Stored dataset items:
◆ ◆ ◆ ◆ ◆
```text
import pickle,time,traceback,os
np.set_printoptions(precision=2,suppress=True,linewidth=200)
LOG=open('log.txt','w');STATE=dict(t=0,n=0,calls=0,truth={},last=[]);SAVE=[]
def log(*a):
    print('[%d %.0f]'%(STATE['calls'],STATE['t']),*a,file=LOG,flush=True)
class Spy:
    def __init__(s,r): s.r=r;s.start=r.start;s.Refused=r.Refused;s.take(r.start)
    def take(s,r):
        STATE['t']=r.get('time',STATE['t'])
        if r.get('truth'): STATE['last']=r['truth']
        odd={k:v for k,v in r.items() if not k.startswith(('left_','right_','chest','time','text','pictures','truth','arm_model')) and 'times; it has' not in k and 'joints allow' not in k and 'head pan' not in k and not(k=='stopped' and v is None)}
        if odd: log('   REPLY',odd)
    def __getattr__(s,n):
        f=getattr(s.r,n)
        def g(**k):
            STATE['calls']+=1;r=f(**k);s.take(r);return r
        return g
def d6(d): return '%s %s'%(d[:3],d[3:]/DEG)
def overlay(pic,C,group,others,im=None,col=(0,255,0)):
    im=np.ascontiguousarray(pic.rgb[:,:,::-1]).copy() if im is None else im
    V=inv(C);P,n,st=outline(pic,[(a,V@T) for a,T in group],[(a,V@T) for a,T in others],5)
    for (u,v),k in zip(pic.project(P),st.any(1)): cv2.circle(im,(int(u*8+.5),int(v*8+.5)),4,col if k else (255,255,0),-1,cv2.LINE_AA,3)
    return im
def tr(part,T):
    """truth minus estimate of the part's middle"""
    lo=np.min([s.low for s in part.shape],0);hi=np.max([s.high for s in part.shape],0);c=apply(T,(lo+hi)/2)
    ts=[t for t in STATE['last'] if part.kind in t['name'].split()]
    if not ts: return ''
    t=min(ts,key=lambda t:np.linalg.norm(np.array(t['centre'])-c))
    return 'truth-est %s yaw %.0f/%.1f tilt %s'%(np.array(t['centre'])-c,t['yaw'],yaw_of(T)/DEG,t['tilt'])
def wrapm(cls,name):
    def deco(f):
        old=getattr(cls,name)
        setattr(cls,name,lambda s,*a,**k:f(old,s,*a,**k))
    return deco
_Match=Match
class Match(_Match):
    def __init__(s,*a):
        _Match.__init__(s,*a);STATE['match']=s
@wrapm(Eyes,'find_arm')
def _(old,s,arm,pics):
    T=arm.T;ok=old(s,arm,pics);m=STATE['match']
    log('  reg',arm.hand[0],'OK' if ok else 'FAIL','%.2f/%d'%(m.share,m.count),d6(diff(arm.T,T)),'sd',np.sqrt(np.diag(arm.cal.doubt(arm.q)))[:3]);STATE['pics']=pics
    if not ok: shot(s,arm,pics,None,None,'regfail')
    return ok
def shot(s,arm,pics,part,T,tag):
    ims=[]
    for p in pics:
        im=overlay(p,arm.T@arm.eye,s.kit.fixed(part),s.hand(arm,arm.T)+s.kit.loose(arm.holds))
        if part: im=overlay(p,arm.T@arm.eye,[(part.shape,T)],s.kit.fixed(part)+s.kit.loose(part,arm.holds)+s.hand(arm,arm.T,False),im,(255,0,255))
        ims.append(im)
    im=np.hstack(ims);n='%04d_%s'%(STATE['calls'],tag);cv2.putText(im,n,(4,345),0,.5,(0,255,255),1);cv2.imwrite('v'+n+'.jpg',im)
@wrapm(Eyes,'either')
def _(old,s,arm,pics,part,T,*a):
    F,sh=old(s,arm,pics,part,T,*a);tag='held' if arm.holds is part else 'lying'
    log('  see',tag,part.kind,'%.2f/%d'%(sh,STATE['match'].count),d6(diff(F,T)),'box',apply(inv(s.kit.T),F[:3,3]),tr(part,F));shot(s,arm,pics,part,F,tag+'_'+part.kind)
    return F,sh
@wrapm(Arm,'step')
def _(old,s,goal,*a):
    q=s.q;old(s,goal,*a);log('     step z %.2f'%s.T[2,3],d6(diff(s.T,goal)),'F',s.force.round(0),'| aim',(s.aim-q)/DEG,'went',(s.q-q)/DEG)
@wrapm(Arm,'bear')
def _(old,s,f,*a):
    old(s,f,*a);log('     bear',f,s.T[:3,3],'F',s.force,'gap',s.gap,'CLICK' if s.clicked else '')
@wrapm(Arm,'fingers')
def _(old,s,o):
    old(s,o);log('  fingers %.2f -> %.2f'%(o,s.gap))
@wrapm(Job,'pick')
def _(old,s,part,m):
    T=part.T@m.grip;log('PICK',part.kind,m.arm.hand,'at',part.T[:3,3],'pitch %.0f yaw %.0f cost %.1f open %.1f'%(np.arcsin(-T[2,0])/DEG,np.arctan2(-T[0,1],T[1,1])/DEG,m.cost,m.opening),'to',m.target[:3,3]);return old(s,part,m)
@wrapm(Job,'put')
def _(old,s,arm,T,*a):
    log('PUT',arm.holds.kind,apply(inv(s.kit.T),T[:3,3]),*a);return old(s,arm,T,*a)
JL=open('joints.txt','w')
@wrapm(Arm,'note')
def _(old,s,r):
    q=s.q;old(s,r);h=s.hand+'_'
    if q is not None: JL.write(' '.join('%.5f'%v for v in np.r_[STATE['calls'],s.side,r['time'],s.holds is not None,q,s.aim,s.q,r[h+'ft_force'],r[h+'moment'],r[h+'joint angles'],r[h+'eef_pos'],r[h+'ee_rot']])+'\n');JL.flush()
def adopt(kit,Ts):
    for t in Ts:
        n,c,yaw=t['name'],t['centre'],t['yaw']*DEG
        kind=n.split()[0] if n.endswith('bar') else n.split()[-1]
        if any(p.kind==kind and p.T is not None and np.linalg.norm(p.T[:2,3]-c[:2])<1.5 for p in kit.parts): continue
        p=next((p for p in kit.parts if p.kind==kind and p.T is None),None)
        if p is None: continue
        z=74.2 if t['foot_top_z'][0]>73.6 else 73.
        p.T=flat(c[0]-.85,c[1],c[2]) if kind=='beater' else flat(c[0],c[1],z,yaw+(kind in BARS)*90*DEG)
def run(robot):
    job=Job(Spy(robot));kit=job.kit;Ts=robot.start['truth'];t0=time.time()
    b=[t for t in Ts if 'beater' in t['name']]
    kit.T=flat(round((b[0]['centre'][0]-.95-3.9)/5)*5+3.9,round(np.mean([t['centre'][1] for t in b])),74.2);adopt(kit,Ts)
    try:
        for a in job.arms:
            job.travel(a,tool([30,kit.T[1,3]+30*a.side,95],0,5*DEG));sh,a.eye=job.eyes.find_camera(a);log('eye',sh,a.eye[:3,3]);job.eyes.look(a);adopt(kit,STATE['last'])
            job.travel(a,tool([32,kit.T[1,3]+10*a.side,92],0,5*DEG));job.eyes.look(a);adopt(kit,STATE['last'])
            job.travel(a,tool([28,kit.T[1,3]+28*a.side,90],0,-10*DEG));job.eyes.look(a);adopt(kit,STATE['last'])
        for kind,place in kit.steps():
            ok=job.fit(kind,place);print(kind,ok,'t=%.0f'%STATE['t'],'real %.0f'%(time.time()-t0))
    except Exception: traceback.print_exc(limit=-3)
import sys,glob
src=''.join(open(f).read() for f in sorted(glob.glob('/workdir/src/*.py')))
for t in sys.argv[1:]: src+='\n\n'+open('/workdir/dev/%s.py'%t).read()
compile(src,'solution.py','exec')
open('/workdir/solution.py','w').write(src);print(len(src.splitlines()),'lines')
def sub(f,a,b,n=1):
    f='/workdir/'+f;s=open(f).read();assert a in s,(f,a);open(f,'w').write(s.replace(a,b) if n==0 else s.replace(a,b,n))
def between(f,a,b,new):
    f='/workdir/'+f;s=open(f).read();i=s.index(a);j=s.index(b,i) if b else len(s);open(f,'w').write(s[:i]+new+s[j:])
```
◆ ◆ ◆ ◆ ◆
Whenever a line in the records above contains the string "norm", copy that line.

    t=min(ts,key=lambda t:np.linalg.norm(np.array(t['centre'])-c))
        if any(p.kind==kind and p.T is not None and np.linalg.norm(p.T[:2,3]-c[:2])<1.5 for p in kit.parts): continue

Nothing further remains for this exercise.